A lot of the industry coverage about compliance and standards treats them as a burden or an annoyance, but I took the opposite view. As an industry we need to embrace them, not fight them – since they’re going to happen anyway. The NIS Directive and GDPR were just the start. There will be lots more regulations and laws put in place so Governments and citizens can have better confidence in the safety of the internet.

A plane doesn’t fly in isolation; it’s part of a broader system that includes air traffic control, to ensure the flight is safe. Infosecurity Magazine’s report of my presentation noted the contrast with practices in the technology industry. “We launch things on the internet and hope they will work and if they don’t, we fix the problem in the next release. You cannot do that at 10,000 feet.”

The audience at BSides Belfast was young, and I spoke about how our passion for technology has got us to where we are today. The internet is middle aged; cybersecurity is still a teenager. Now it’s time to mature and grow up.

Actions for cybersecurity professionals: best practice cybersecurity

Thinking back on the presentation while I drove home from the conference, I thought of some advice. I believe there are several clear actions that technology and security professionals can take to make improvements in their own organisations and, more broadly, in business and society. This will ensure best practice cybersecurity all-round. 

1. Engage with the business

Security professionals need to engage with the business, understand its risks, and consequently its needs around security. To make sure the security solutions in place are there to help the business rather than hinder how it works and provide support to help it get there.

2. Improve accountability

Greater professionalism in the industry means not just certificates – although that’s part of it. If I call a plumber or electrician, they have to be licensed, trained and qualified. When hiring an IT role, anyone can pass themselves off as a security expert. Many do, but there’s no accountability when they give the wrong advice.

3. Lead from the front

Coach and encourage others to come into the profession. I strongly believe that diversity of backgrounds, experiences and thoughts is vital to help the industry.
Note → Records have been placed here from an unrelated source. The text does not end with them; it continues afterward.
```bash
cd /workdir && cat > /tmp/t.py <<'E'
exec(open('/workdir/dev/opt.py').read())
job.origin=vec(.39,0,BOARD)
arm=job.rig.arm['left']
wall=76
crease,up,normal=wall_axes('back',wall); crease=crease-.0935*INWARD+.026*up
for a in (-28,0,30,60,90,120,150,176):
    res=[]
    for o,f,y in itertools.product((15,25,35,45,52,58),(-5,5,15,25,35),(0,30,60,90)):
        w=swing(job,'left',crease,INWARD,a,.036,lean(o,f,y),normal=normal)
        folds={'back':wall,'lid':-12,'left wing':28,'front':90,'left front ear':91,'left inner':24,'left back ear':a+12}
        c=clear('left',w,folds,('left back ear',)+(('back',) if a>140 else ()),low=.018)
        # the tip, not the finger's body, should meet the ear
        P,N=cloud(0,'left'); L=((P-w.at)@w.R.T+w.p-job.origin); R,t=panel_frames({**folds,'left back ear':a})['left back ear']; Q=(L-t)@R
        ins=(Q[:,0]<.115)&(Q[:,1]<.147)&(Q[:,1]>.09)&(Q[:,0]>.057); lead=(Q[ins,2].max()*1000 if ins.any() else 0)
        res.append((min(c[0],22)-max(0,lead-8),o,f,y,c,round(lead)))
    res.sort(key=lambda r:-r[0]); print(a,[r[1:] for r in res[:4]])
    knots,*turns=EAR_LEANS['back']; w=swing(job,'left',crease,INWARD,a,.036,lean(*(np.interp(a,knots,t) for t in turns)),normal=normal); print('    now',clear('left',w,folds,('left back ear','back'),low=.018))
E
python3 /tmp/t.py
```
If you’re a leader in cybersecurity, you need to lead from the front and not the back. That means engaging with colleagues, stakeholders, senior management or, in some cases, policy makers. If public speaking or report writing is not your core skill, then you acquire them. That can be through coaching to apply those skills in your role.  Alternatively, recognising the diversity of abilities in your team and promoting someone who can do those jobs.

4. Encourage diversity

We should look in other disciplines for the skills we need in security. Good-quality design and UX development skills are available across the industry. Good communicators might come from HR or customer facing roles in the hospitality sector, PR or marketing. All could be people we bring in to the industry who could help. 

5. Understand your audience

When it comes to communications and security awareness training, our audience will vary. This will be by age profile, technical capabilities and business responsibility. All will be busy individuals who are having to sit on compliance training. That means we need to make the most of whatever precious time we get with those individuals. That requires people who can craft messages that will resonate with that audience.

6. Improve usability

When I look at many tech startups, and even traditional businesses, many of the people in charge are men. They may be very technical but there are other areas that we need, like usability. Take PGP, for example; it’s great for providing secure email but it’s hard to use. As a result, few ordinary office workers have taken time from their roles to understand how it works. The lesson here is, we need to ensure the solutions we put in place are applicable and understandable to those who will be using it.

As an industry and a profession, we need to think about how we show things on screens. We need to make technology more usable so that security becomes something invisible, in the background, that the user doesn’t need to worry about. When I board a plane, I don’t need to worry about the last time it was patched; let’s try not to put the onus of securing our systems on the users.